Another benefit of retirement. My darling girl Lottie. Snuggled with Mr Rabbit on the bed in the sunshine.
I had dreamt of what retirement would be. Would I be a powerhouse of volunteering, would I become a lady who lunched, would I rise at daybreak and spend my days in the garden, would I start new hobbies, rekindle old interests, read! Well, I can honestly say that it is all those things and much much more. I have worked since I was fifteen years old and did my forty-seven years so please don’t tell me my state pension is a ‘benefit’. I’m now enjoying all those years of hard work. May they continue for many years to come.
The photo is of a quilt top I’m working on for a secret present schh. The pattern is Miss Butterfly by Janet Clare.
I have discovered that traveling at night, well in the early hours, is the best way to get from Yorkshire to London and back again.
By leaving between 2am and 4am the M1 is delightfully quiet with very few cars and lorries. A trip that can take five hours for a trouble free daytime journey can be reduced to 4 hours of empty road, easy overtaking and stress free driving as it once must have been before the roads became so congested.
Traveling this way means I don’t need to stop so I can’t describe the services at night. I admit I wouldn’t be that keen on stopping as the sight of a ‘getting on in years’ solitary female might raise a few eyebrows though I doubt I would have any problems. However, it is the fact that I can travel 250 miles without stopping that appeals.
So there are no amusing anecdotes about night time travel, no wry observations, just the pleasure of a long journey made easier by the lack of traffic that I wanted to share and to act as a reminder to myself that driving at night is not difficult and so much better than the nose to tail congestion of daytime motoring.
It’s the early hours of the morning here in Baildon, West Yorkshire and I’m sitting in bed listening to the wind driving the rain against the bedroom window. I used to think we had weather in London but here it is magnified, more intense, more defined, just more of it.

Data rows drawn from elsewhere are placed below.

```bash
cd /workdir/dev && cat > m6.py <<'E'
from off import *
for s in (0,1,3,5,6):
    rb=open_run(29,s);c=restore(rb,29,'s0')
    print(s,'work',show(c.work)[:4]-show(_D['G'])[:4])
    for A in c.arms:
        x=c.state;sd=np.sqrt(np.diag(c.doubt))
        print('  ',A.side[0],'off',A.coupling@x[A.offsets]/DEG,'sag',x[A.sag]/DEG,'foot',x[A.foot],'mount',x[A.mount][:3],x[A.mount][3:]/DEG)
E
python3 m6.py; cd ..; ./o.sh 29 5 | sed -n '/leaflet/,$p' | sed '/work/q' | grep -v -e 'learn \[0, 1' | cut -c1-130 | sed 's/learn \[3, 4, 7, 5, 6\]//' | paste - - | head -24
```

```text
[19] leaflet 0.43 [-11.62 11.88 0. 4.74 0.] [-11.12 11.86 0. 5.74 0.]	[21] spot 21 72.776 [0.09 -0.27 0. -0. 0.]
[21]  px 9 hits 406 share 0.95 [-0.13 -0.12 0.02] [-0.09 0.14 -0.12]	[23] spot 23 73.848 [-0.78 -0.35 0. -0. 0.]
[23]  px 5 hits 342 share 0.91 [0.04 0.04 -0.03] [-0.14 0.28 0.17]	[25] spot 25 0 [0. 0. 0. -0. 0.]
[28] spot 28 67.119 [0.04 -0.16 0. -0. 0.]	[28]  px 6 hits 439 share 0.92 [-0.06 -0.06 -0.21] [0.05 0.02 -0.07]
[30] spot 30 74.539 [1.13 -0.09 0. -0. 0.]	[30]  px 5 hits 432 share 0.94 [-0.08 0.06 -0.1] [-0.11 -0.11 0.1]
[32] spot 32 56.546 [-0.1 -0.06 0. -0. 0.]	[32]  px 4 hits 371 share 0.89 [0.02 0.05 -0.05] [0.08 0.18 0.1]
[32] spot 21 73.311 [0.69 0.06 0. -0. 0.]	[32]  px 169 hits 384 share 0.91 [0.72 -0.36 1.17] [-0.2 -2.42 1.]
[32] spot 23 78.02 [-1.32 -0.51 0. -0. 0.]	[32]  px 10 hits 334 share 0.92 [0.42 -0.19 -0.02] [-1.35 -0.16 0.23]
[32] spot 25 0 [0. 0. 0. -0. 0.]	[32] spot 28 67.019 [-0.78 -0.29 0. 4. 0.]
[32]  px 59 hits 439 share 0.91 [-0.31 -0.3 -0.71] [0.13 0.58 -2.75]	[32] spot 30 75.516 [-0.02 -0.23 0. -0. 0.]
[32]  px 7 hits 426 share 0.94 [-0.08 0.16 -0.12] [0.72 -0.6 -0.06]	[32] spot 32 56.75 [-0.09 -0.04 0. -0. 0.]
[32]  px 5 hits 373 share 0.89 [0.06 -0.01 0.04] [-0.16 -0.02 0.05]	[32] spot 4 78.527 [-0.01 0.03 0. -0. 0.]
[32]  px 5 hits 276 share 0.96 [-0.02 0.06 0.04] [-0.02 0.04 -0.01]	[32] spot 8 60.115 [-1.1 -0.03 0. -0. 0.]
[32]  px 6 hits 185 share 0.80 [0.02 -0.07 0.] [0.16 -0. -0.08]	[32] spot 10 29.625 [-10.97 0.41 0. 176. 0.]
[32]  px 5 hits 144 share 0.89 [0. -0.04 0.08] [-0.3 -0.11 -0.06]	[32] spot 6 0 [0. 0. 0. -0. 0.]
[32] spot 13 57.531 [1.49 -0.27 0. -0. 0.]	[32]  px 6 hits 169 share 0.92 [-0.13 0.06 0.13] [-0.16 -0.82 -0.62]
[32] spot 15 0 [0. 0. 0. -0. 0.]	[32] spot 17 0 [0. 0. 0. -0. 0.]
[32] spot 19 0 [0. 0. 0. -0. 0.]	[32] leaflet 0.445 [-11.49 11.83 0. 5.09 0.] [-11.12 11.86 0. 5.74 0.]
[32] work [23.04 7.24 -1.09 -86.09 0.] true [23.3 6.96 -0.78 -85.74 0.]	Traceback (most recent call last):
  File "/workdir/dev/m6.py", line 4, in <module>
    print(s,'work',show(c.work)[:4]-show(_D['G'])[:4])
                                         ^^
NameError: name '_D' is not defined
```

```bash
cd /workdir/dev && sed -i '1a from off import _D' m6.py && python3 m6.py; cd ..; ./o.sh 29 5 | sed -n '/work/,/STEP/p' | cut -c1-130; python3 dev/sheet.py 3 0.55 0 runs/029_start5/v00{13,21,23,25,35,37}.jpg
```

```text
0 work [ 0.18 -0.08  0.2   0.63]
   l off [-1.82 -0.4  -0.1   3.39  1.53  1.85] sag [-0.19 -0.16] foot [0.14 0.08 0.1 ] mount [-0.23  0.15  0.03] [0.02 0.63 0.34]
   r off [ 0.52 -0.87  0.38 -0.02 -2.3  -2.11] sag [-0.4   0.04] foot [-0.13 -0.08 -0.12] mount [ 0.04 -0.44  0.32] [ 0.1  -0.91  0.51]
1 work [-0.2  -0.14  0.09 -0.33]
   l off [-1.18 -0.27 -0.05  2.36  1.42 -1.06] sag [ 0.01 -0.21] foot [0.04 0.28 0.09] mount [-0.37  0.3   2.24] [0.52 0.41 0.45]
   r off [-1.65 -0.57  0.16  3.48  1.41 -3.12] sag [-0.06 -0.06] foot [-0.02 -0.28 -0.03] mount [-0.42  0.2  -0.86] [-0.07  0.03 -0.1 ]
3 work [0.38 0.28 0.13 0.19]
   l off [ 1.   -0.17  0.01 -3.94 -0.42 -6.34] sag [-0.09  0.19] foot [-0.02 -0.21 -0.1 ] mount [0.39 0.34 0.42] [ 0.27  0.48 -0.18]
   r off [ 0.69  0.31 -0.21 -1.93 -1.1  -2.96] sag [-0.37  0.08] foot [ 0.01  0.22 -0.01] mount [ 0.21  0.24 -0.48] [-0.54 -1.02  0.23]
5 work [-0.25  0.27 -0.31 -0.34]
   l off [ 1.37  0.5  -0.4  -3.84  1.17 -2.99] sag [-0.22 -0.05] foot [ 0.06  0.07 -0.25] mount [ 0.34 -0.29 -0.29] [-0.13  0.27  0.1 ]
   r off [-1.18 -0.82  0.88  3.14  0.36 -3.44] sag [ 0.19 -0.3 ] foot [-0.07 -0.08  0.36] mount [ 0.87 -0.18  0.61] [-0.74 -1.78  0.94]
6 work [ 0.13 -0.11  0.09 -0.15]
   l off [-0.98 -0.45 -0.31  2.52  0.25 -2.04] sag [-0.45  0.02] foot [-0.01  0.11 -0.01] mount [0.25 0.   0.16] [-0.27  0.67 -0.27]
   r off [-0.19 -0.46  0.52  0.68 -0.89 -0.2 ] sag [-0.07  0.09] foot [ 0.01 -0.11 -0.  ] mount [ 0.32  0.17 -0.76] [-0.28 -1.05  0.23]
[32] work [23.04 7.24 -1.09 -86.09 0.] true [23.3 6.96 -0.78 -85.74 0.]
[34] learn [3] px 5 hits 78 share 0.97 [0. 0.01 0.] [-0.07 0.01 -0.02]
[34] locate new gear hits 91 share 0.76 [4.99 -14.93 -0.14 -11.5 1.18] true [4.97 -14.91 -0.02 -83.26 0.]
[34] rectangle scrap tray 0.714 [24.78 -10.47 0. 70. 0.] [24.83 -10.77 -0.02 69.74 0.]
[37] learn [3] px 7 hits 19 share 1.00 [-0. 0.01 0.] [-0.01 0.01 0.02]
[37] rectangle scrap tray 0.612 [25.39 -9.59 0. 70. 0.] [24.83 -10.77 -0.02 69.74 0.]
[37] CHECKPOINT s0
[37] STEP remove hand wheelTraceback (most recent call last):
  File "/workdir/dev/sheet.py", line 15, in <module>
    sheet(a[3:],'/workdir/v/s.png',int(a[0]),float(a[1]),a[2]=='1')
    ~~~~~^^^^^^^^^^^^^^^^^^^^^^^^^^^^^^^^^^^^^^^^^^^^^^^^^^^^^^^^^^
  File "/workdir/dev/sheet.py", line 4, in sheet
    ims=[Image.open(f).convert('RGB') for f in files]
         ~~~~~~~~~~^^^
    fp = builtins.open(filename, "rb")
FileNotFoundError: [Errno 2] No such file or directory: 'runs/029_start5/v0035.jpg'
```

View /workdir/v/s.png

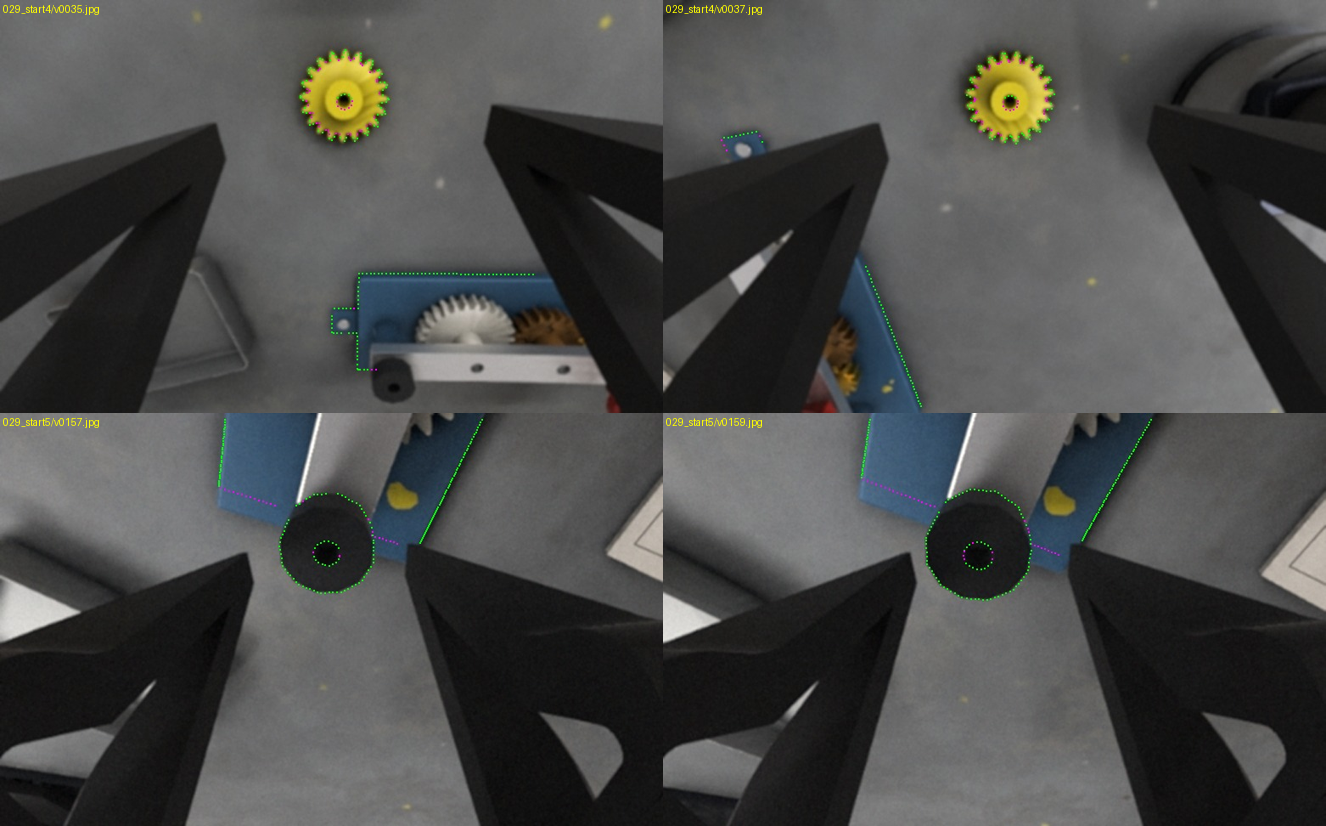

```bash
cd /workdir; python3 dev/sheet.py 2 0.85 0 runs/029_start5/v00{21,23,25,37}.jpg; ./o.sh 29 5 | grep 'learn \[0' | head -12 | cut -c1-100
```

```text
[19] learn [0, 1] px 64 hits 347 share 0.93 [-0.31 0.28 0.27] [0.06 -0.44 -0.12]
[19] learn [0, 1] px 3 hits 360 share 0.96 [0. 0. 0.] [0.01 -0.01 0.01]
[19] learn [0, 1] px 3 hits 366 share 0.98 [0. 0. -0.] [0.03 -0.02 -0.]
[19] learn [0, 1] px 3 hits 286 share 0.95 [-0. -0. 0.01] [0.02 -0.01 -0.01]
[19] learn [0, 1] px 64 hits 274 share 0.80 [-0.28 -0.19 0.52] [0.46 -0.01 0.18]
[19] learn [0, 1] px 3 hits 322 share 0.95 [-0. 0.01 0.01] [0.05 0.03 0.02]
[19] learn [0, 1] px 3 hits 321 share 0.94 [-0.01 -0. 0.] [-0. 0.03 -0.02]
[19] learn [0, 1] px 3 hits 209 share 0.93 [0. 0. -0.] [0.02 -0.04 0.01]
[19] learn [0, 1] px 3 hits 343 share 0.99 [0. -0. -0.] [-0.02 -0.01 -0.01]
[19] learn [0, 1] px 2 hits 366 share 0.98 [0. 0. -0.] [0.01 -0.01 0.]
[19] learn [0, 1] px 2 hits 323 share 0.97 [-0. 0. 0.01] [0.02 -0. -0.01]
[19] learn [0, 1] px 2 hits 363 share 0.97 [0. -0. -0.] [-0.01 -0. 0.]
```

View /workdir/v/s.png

When I look across the garden at the trees on the bank in Midgeley Woods I can see the uppermost leaves starting to change colour yet the garden is still fecund and full of life. In the south it would be looking tired and ready to be put to bed for the year, not because the weather is any colder but because it would have given up the fight against the heat and drought, the artificial watering to keep it alive. Here spring then summer come late but the garden continues well into the autumn with plants coming into flower for the second time or flowering first time round. Okay, it’s been particularly mild for September but I have noticed this in other years since I have been here.
And when will the first frosts arrive? Well not for a few days at least according to the five day forecast. Only then will I change my containers from the summer to the winter bedding display. The greenhouse is registering temperatures in the upper twenties and not dropping below ten at night. The pelargoniums are still in full flower looking fresh and green if a bit top heavy and this is a problem with the autumn winds that have arrived today.
I will just have to get my head around the way the seasons start and finish later being content to not rush the winter in until it is ready. But it’s October in a few days and the nights are already longer than the days. It won’t be long before the earth will be iron hard with frost.
Season of mists and mellow fruitfulness – I embrace you.
It’s funny how old hurts from years ago can suddenly creep up on you and you experience part of the old pain you felt then. I’ve just been reading the Proverbs 31 devotional for today about how the author had no friends in high school and didn’t attend the end of year prom because she had no one to go with. She had given her life to Christ and stopped attending and doing activities that were at odds with her new found faith and one by one her old friends fell by the wayside.
I remember, when I was around 13 or 14, it was the year of the school skiing trip. All my friends went on the trip but we were a poor family and my going was dismissed out of hand. I wonder now if there had been some discussion and explanation of the situation I would have coped better but I remember being very bitter to the extent that I resented my mum for being a stay at home mum as I reasoned, if she worked as my friends’ mothers did, I would have been able to go. The trip was planned for the second week of the Christmas school holiday so when I went back after the break it was all my friends could talk about. Instead of being happy for them and listening to the stories of their adventures, I chose to be bitter and twisted and cut myself off from them feeling no longer part of the group. My choice, not theirs. I’m sure they would have been more than happy to chat to me about what they had done and in time the chatter would have moved on and I would still have been part of the group.
I can trace the collapse of my school career to this time as I then lost complete interest in my school life and started hanging out with the naughty kids, bunking off and not focussing on my school work. Now don’t feel sorry for me. None of this was done to me – I did it to myself. I could have been magnanimous but instead chose to let that feeling of left outness colour the rest of my life until I knew Christ and felt that I belonged again. I am once more secure in this world as a child of Christ.
Around the same time as this I had my first encounter with people of faith but I chose to walk away. How different my life would have been if I had stayed.
Lord, thank you that you never gave up on me and I can cheerfully support others going off on adventures that I could never afford, secure in the knowledge that I am special in your eyes and am truly blessed in so many ways.